What makes this especially powerful is that we can do this across hundreds of patient samples. So we’re not just looking at one tumour in isolation, we’re identifying larger patterns that may help us better predict how cancers behave and which treatments are most likely to work for different patients.

Q. Is there a way in which your research could eventually help inform clinical care?

Dr. Jackson: That’s really the goal of precision medicine – giving each patient the treatment that’s most likely to work for them personally. By mapping the complexity of a tumour and understanding its different environments, we can begin to predict how it may respond to different therapies.

A lot of cancer research has focused on genomics, which looks at the DNA mutations inside cancer cells. That’s incredibly important, but what we’re finding is that the way cells organize and interact within a tumour can also tell us a great deal about how a cancer will behave and how a patient may respond to treatment.

What’s especially powerful is combining both perspectives.
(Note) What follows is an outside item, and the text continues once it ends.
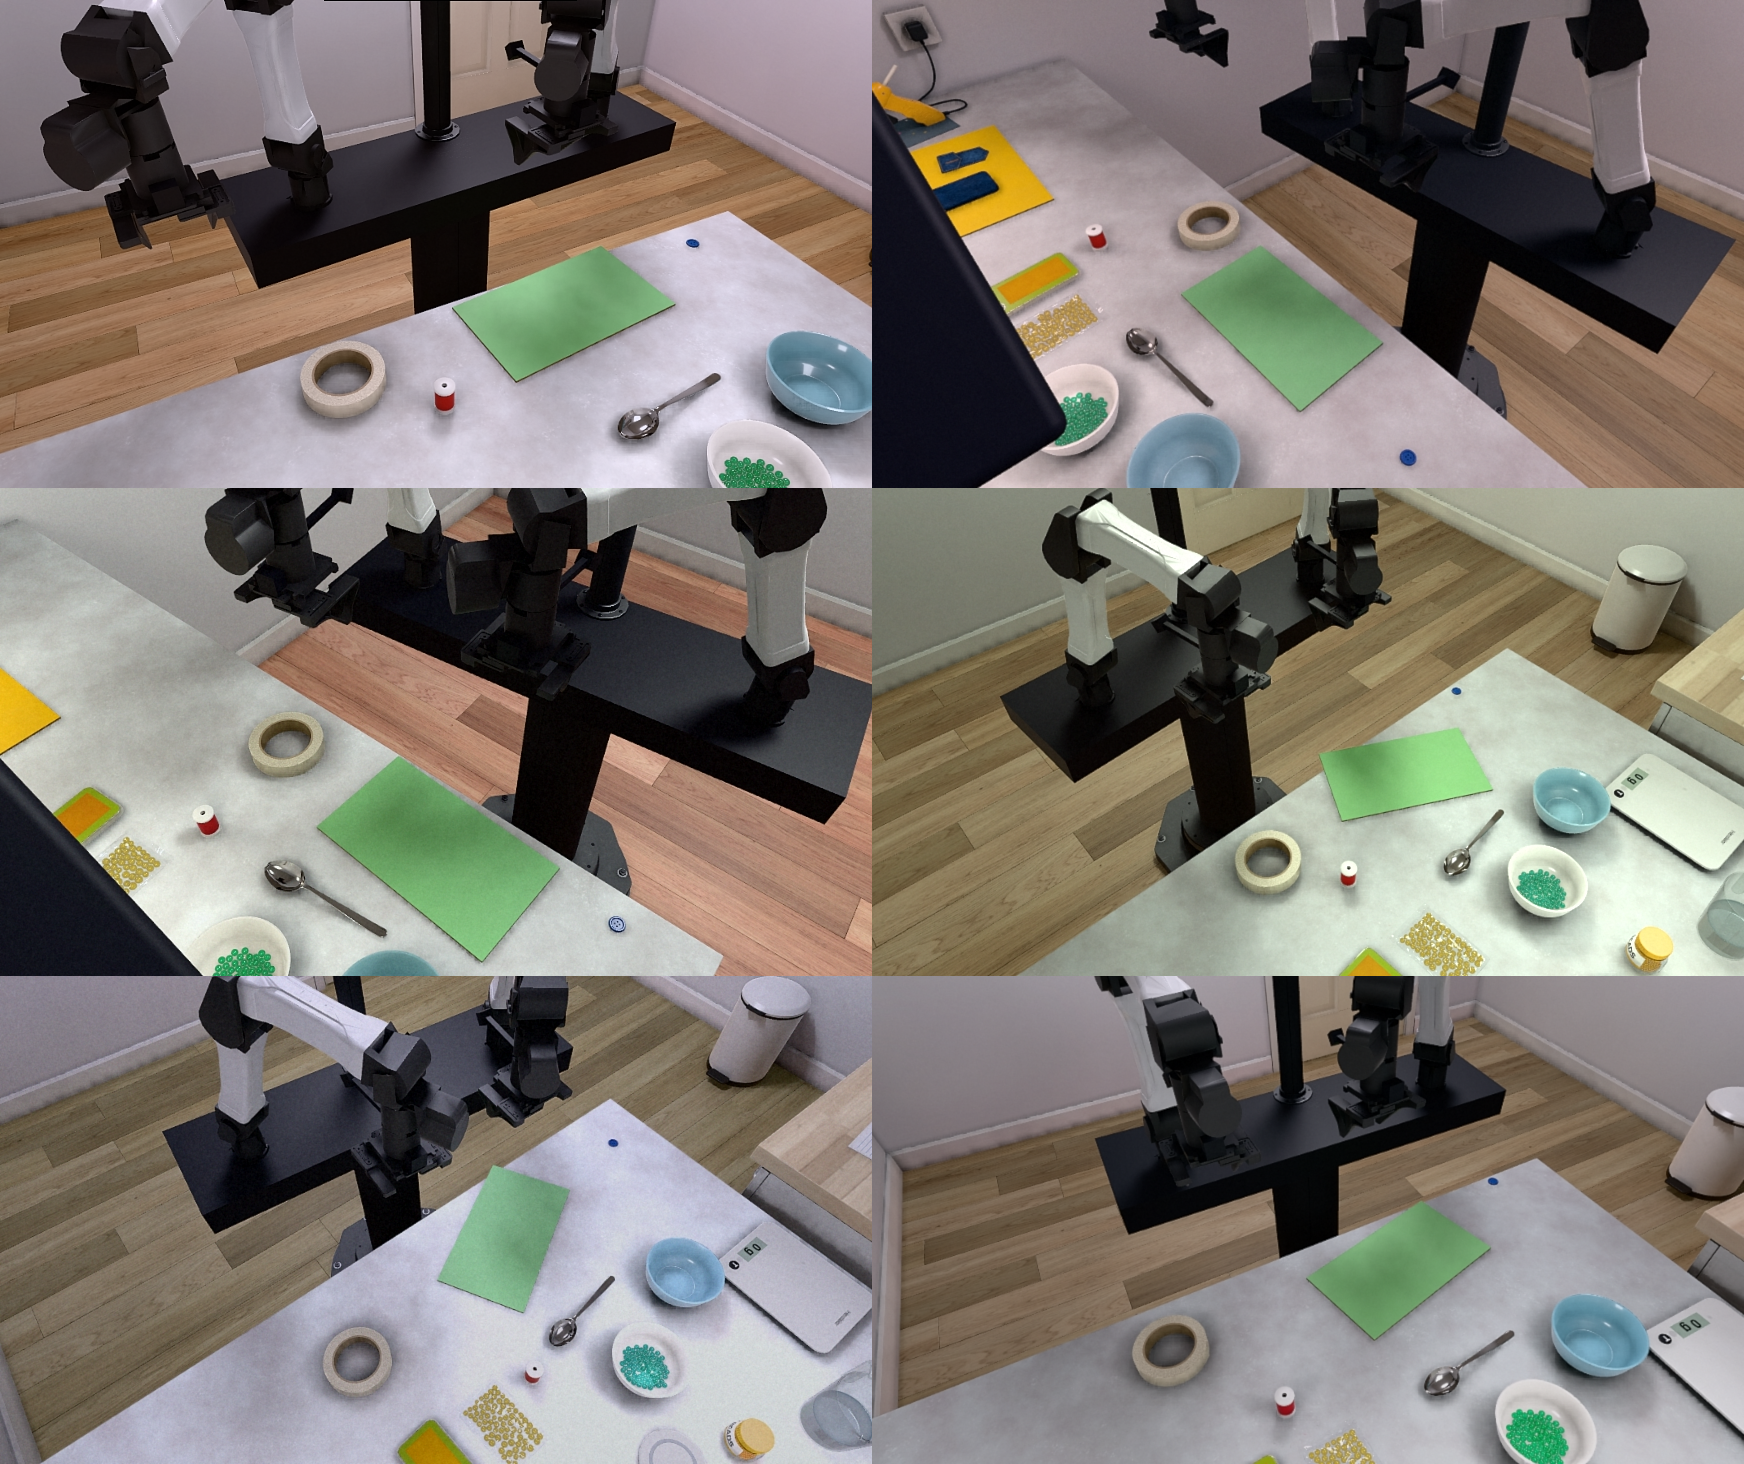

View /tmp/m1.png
By layering imaging data with genomic information, we can build a much more complete understanding of a tumour. Together, those insights will help clinicians make more precise treatment decisions tailored to each patient.

Right now, we’re doing this retrospectively using existing patient samples, but the long-term goal is to eventually do it in real time – where a patient’s tumour could be analyzed quickly and treatment decisions guided much more precisely. That’s the dream.

Q. Looking ahead, what do you hope your research will lead to?

Dr. Jackson: We’re moving toward a future where we don’t rely on one cancer treatment at a time, and treatment is more precise and personalized. By understanding all the different components and environments within a tumour, we can better predict which therapies are most likely to work for a specific patient.  

Right now, many patients still receive broad, aggressive chemotherapies. But I think the future will involve combination therapies that target multiple parts of the tumour at once – including the cancer cells themselves, the surrounding tissue and the immune system.

What these tumour maps are helping us do is identify all the different “nodes” or weak points within a cancer, rather than focusing on just one target. That’s how we move from slowing cancer down to truly controlling – and eventually overcoming – it.